Just like my kidney stone before, my body was so exhausted that I couldn't even stand on my own. It's so miserable. It's amazing how much a non-life threatening illness will make you wish it was a life threatening illness. At least then it might end. I finally got some better drugs and anti-nausea medication. I couldn't sleep very well, nor could Aaron sitting in a chair so around 1pm I tried to check out. By that time, however, I was so pumped full of drugs that I wouldn't walk, heck, I couldn't even keep my head up or my eyelids high enough for me to see. The one step from the wheelchair to the car I nearly fell on the ground!
Walking from our car into our apartment was Hell. I had to stop three separate times to heave on the sidewalk. A hair tie really would have come in handy that day. I got inside, stripped off my clothes and collapsed into bed. My parents came over last night right as I was waking up from my six hour nap. When you're ill, there's nobody like your mommy to kiss your boo boos.

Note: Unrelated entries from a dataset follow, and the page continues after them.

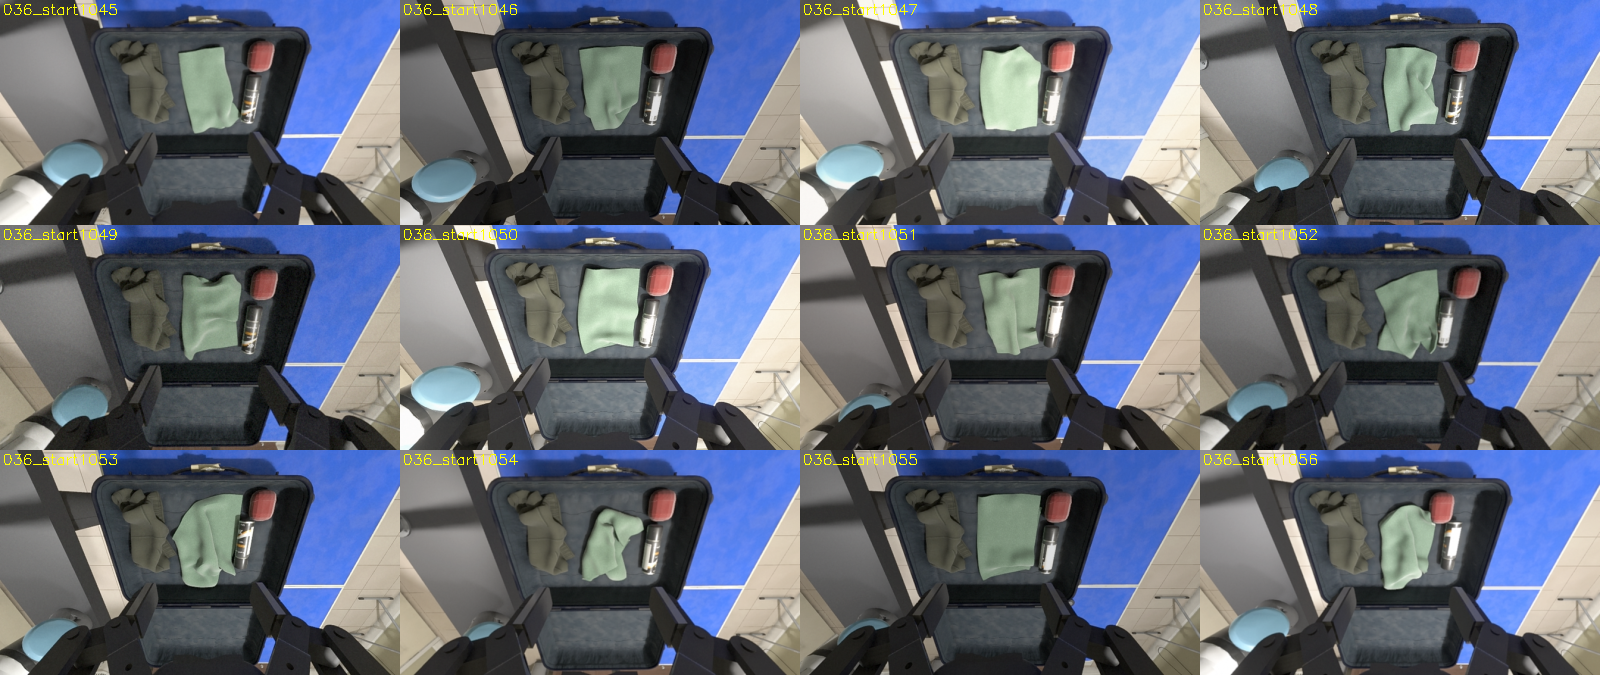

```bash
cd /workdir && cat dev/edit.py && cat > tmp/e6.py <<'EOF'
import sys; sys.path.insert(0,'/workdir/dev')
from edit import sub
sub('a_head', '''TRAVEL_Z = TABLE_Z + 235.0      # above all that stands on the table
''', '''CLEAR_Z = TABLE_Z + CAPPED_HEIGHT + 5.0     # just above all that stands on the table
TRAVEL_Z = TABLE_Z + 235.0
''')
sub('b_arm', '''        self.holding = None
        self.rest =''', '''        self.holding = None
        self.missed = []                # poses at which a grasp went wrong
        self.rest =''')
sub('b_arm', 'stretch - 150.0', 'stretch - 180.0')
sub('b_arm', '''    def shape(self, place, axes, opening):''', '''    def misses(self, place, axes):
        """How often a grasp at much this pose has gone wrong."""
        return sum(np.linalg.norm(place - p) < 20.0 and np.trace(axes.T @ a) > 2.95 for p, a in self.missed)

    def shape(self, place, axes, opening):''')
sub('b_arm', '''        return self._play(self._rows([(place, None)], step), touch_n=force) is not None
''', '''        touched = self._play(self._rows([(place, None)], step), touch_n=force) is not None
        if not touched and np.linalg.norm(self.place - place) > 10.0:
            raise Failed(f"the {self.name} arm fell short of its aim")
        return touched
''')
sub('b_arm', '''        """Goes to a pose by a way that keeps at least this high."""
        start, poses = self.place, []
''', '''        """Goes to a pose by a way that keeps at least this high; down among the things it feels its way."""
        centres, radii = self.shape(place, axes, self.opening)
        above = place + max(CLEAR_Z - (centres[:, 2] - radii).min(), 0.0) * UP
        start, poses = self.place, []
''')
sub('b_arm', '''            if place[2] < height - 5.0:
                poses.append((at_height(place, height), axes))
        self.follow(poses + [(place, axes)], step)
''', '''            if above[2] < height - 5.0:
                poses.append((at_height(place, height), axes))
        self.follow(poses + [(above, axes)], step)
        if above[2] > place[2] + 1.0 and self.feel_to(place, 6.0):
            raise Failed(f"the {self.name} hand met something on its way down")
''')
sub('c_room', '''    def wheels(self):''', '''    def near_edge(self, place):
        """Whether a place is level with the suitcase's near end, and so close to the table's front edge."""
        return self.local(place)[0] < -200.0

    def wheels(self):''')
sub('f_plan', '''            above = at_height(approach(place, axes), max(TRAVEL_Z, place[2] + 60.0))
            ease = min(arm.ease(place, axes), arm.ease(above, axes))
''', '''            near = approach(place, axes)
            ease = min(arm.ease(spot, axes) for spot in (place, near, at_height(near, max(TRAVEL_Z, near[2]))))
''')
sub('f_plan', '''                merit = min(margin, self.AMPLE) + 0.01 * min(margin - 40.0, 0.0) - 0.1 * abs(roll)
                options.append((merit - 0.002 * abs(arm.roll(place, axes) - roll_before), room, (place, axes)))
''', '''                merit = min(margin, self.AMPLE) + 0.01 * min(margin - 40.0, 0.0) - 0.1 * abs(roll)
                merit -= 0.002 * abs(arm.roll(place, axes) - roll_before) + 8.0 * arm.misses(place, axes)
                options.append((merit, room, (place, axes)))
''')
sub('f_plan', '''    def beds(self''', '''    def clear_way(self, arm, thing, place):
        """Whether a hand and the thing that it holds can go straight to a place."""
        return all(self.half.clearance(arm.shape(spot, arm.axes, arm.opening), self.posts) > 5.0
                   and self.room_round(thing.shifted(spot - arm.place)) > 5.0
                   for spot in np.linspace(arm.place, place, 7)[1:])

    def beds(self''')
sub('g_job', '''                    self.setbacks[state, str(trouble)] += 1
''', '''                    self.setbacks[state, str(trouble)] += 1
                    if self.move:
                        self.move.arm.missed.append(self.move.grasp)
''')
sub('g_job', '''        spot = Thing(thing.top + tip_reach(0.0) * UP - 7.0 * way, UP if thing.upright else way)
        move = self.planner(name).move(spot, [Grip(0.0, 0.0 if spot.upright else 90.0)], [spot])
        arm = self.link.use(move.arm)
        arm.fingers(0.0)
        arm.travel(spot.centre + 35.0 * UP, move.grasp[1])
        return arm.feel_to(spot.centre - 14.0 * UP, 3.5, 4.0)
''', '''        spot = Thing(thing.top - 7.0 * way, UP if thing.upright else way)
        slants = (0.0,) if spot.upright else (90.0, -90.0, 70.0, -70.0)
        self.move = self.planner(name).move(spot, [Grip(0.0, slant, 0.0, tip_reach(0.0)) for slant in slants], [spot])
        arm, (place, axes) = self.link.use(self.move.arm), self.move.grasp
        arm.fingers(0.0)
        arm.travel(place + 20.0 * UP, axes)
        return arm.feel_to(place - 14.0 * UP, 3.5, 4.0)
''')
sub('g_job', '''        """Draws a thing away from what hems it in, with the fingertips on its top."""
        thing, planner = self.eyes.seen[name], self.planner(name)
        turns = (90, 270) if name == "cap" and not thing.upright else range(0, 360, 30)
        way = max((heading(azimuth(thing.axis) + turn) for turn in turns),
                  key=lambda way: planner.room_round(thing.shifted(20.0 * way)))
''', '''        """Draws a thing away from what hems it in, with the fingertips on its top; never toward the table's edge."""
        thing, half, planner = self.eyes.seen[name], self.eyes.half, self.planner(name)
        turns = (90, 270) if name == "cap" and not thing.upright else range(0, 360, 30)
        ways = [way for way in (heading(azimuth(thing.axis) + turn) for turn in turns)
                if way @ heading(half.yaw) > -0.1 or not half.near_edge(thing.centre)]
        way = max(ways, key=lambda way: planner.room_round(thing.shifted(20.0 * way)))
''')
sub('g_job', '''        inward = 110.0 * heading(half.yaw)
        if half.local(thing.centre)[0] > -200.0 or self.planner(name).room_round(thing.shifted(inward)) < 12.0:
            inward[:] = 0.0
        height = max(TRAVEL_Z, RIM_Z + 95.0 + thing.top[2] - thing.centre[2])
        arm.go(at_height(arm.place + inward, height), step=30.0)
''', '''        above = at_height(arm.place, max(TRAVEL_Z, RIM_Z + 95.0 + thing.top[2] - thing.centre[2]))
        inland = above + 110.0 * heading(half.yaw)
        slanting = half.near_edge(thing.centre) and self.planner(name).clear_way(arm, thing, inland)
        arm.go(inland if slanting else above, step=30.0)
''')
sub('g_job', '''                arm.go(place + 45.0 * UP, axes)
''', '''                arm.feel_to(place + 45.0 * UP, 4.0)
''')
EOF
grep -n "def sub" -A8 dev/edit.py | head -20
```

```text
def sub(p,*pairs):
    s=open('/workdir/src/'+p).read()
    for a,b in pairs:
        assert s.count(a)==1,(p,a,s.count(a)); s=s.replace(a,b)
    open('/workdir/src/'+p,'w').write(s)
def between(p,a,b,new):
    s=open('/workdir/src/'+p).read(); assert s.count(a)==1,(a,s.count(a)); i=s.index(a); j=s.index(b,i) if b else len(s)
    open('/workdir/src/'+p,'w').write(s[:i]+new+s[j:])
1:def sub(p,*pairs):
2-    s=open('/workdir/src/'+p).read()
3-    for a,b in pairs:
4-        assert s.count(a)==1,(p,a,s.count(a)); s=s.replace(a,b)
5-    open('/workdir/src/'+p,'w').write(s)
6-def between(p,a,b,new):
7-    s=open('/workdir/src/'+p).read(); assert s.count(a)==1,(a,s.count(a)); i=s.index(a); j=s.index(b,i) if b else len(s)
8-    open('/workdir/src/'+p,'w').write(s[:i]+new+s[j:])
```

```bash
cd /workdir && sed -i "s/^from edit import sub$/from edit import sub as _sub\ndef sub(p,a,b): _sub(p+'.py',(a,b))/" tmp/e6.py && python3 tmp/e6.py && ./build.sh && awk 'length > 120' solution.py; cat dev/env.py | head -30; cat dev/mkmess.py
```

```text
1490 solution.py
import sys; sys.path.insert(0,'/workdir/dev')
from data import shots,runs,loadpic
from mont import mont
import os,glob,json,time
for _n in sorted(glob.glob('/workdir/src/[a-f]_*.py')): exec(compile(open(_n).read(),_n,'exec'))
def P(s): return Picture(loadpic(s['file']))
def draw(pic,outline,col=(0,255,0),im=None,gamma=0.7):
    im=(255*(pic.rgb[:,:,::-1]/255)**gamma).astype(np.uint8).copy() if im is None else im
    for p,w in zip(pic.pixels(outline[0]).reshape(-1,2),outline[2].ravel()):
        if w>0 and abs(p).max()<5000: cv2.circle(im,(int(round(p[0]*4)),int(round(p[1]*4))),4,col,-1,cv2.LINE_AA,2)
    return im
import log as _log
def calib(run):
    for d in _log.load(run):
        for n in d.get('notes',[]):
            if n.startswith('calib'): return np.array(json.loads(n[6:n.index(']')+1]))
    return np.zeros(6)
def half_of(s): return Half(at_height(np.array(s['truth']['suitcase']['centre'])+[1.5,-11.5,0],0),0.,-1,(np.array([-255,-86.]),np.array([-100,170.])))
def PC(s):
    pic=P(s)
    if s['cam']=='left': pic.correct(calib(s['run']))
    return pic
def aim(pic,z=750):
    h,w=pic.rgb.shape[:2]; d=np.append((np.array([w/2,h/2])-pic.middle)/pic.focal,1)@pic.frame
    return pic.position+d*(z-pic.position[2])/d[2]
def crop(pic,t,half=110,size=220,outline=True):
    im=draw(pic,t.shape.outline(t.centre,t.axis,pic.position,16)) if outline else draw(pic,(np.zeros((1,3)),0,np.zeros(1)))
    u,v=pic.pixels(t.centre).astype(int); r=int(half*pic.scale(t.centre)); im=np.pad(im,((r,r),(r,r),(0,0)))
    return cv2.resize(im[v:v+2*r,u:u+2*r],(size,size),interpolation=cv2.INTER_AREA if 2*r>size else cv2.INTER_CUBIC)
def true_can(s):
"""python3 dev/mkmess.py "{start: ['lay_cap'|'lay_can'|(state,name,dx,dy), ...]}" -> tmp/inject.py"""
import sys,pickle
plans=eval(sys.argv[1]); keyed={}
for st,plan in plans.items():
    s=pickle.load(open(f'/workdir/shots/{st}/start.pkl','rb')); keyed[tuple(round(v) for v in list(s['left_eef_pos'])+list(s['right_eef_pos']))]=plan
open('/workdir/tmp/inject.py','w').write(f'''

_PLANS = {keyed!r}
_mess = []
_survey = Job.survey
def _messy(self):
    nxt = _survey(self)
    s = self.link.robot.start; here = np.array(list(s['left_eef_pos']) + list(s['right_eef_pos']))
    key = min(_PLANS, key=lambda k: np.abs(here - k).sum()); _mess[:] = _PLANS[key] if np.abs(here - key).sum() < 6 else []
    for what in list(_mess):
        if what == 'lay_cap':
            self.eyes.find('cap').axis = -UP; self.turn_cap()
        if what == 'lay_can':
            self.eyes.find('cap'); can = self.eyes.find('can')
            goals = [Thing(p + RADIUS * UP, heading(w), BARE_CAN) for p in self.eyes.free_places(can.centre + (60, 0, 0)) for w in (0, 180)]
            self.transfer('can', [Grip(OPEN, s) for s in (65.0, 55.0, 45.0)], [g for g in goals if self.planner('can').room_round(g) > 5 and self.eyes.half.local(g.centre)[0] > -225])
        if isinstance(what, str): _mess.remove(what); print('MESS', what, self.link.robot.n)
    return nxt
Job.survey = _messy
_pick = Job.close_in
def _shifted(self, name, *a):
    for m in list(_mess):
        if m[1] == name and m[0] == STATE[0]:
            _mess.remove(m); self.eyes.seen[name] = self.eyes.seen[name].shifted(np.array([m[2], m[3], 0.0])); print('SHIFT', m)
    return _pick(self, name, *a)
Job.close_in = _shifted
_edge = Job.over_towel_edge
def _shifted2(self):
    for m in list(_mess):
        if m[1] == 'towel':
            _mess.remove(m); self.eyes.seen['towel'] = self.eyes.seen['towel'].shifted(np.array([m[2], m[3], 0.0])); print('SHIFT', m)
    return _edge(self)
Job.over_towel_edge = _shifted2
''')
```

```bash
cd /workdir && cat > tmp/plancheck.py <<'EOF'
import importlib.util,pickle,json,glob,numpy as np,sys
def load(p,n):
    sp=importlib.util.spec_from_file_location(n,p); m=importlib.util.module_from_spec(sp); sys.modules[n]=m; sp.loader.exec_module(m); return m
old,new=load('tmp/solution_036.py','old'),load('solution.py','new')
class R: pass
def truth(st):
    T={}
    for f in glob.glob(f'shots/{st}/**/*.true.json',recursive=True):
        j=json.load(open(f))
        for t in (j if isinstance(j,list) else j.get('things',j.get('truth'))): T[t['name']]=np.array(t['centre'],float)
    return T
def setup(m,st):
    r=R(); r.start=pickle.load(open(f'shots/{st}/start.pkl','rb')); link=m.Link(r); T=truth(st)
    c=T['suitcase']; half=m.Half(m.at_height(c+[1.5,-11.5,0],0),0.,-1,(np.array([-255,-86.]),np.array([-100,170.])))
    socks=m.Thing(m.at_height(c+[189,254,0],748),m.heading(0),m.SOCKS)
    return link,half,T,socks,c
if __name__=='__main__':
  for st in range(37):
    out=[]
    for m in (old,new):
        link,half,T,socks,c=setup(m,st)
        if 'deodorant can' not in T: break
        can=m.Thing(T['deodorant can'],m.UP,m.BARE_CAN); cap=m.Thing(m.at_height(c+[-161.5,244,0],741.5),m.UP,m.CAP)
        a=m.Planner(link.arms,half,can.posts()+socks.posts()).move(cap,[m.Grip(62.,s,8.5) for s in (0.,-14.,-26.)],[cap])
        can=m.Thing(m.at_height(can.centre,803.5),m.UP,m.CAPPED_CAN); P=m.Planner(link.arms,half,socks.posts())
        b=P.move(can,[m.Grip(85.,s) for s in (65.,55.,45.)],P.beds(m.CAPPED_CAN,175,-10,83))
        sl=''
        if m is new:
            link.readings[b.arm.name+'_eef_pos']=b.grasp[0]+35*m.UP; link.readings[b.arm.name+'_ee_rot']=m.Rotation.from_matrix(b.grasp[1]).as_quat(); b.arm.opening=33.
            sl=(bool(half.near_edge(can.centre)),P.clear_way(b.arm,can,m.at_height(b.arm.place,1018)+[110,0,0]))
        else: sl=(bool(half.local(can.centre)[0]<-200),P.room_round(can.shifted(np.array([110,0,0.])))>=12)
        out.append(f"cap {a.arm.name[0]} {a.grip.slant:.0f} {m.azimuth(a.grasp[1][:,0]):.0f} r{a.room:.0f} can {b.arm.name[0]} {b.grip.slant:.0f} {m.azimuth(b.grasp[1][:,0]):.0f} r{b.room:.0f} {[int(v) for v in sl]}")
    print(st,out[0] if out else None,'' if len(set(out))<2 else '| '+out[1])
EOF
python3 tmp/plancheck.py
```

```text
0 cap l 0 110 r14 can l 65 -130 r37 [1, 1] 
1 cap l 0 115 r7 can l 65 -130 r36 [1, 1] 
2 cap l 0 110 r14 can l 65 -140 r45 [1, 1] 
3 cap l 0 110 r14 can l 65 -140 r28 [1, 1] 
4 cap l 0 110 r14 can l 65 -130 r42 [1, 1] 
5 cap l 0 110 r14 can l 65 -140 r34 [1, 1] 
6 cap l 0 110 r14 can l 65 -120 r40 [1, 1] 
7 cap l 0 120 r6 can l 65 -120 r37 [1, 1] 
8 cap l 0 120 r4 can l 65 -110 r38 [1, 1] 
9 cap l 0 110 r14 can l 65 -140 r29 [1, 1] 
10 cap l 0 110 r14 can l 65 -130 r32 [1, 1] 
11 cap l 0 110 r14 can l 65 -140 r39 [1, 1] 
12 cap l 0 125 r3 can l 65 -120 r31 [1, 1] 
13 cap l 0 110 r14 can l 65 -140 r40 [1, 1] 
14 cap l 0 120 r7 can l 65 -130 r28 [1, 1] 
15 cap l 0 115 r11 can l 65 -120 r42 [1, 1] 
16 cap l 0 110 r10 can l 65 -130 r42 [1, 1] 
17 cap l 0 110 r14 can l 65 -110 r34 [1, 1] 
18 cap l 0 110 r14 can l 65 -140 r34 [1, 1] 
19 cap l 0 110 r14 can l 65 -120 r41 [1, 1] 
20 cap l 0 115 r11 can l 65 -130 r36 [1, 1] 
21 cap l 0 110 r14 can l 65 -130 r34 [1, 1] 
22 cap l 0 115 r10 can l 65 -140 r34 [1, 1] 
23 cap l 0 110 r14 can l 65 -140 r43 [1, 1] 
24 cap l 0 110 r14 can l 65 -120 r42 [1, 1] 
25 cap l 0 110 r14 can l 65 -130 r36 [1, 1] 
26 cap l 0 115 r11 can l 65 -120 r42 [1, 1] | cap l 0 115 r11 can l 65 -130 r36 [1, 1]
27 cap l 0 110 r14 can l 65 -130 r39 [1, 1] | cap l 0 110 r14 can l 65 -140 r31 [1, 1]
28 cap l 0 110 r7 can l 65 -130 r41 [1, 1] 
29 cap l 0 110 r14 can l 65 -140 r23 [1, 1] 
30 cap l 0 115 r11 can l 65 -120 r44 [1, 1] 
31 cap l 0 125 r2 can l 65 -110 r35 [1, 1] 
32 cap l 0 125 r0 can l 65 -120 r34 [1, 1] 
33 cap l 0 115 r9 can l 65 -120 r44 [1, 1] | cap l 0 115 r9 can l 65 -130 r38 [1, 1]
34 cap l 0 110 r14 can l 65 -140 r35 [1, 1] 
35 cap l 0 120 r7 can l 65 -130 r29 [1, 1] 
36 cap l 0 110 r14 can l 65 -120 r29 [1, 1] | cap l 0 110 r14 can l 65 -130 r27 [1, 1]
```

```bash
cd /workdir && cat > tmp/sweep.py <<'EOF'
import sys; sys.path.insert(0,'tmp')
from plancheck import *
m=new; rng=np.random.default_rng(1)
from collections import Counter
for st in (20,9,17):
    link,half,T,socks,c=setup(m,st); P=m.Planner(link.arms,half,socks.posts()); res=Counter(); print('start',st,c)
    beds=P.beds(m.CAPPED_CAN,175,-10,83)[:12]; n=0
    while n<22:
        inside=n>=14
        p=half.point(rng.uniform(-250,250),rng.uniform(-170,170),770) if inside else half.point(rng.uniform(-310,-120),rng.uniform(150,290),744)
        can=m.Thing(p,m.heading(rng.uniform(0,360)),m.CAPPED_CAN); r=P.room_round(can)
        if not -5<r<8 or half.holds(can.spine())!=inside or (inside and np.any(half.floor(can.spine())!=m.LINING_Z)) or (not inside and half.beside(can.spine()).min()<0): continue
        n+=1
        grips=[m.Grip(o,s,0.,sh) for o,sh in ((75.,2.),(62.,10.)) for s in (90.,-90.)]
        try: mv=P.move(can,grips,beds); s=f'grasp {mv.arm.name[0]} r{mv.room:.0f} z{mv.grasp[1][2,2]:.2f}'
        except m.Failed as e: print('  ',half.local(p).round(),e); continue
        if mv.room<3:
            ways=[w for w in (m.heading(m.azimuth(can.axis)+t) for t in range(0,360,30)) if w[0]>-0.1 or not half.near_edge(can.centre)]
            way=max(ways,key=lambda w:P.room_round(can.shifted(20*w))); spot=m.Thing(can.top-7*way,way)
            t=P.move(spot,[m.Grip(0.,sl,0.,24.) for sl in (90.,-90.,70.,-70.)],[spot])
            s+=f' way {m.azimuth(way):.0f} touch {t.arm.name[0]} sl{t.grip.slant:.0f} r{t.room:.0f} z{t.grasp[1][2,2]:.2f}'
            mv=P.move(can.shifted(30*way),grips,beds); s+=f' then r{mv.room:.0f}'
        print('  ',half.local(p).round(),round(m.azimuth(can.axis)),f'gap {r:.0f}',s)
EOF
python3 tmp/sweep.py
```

I haven't been in any kidney pain today, surprisingly. I'm supposed to pee into a strainer to catch the stone and since I'm drinking water nonstop that's about thrice and hour. Have you ever had to push to pee? Usually I just say, "Release!" to my body and it does it's thing. But now there's a little thorny stone in the way and I have to push and grunt to pee! Well, I'll leave you with that mental image. Thanks for reading my long and unpleasant story. Much love, Carah.